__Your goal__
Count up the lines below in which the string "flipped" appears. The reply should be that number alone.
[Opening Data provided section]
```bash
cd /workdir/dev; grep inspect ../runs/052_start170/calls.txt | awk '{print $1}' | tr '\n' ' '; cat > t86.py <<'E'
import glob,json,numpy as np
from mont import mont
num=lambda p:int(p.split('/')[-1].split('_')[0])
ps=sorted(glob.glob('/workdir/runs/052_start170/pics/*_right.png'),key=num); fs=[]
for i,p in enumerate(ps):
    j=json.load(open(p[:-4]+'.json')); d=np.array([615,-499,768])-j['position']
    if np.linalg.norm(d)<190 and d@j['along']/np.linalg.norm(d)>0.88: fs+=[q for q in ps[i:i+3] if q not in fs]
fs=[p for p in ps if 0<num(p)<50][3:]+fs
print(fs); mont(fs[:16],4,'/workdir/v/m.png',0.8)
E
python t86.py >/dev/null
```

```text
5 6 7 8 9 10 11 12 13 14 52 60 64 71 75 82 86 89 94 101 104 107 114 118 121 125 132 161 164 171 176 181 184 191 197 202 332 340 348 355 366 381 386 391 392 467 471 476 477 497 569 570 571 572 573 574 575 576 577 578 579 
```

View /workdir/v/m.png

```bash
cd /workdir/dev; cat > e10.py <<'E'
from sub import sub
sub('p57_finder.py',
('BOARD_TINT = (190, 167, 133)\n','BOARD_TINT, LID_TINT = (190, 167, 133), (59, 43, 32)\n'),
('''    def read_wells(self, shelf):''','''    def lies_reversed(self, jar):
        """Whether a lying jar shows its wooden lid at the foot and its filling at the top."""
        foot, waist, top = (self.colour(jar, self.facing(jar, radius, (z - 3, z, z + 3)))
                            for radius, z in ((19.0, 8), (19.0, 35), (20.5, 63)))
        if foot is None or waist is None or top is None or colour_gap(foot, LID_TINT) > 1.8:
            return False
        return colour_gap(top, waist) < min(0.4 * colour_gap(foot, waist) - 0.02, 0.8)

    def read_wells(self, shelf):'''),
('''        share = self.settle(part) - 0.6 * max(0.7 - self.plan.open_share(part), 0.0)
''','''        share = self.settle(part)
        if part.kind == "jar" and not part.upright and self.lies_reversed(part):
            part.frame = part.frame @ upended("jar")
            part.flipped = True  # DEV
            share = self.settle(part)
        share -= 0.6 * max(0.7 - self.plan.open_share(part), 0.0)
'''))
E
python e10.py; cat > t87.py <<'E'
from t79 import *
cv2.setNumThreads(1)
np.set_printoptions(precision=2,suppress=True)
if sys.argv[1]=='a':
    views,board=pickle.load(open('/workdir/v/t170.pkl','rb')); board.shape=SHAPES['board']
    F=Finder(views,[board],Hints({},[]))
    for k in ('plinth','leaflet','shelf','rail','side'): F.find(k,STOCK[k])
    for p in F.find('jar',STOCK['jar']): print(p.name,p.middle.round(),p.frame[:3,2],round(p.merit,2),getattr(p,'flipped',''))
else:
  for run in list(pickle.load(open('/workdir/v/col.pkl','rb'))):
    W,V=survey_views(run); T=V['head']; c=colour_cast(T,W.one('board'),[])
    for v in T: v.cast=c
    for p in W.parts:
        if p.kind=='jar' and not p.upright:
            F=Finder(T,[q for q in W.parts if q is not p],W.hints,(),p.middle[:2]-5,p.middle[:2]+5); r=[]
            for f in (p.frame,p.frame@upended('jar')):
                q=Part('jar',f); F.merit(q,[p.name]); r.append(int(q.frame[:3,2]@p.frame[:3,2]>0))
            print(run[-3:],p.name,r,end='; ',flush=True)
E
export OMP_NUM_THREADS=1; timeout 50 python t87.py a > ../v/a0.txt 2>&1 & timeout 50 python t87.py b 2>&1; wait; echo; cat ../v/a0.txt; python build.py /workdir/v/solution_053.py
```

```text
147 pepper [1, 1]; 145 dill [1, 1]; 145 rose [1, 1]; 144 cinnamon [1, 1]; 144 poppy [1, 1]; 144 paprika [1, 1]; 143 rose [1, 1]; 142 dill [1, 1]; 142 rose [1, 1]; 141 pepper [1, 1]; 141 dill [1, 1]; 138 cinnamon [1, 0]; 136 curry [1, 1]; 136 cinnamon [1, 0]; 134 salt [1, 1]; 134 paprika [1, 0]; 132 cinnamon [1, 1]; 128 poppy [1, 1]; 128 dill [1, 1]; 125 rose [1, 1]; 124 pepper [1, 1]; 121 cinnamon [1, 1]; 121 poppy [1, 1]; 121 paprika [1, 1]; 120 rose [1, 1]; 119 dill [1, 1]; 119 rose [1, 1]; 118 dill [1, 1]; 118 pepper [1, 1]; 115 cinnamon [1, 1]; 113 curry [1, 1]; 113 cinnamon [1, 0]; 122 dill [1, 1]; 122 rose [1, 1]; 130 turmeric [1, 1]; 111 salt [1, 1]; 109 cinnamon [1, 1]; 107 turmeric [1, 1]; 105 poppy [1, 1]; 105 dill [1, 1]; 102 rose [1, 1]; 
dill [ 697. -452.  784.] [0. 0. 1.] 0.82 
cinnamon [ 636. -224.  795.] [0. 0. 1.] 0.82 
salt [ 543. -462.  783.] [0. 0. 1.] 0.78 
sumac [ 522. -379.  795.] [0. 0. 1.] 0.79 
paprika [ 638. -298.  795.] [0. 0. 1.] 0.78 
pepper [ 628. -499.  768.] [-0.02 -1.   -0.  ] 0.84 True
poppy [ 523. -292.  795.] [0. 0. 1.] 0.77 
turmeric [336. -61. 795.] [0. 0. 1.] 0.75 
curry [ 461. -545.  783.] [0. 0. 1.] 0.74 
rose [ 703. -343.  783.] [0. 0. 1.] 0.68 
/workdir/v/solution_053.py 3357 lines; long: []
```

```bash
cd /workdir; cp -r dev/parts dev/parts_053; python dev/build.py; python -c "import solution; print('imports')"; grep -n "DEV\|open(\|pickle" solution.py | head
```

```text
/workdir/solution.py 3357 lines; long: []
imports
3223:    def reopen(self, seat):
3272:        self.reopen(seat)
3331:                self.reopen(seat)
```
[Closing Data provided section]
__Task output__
2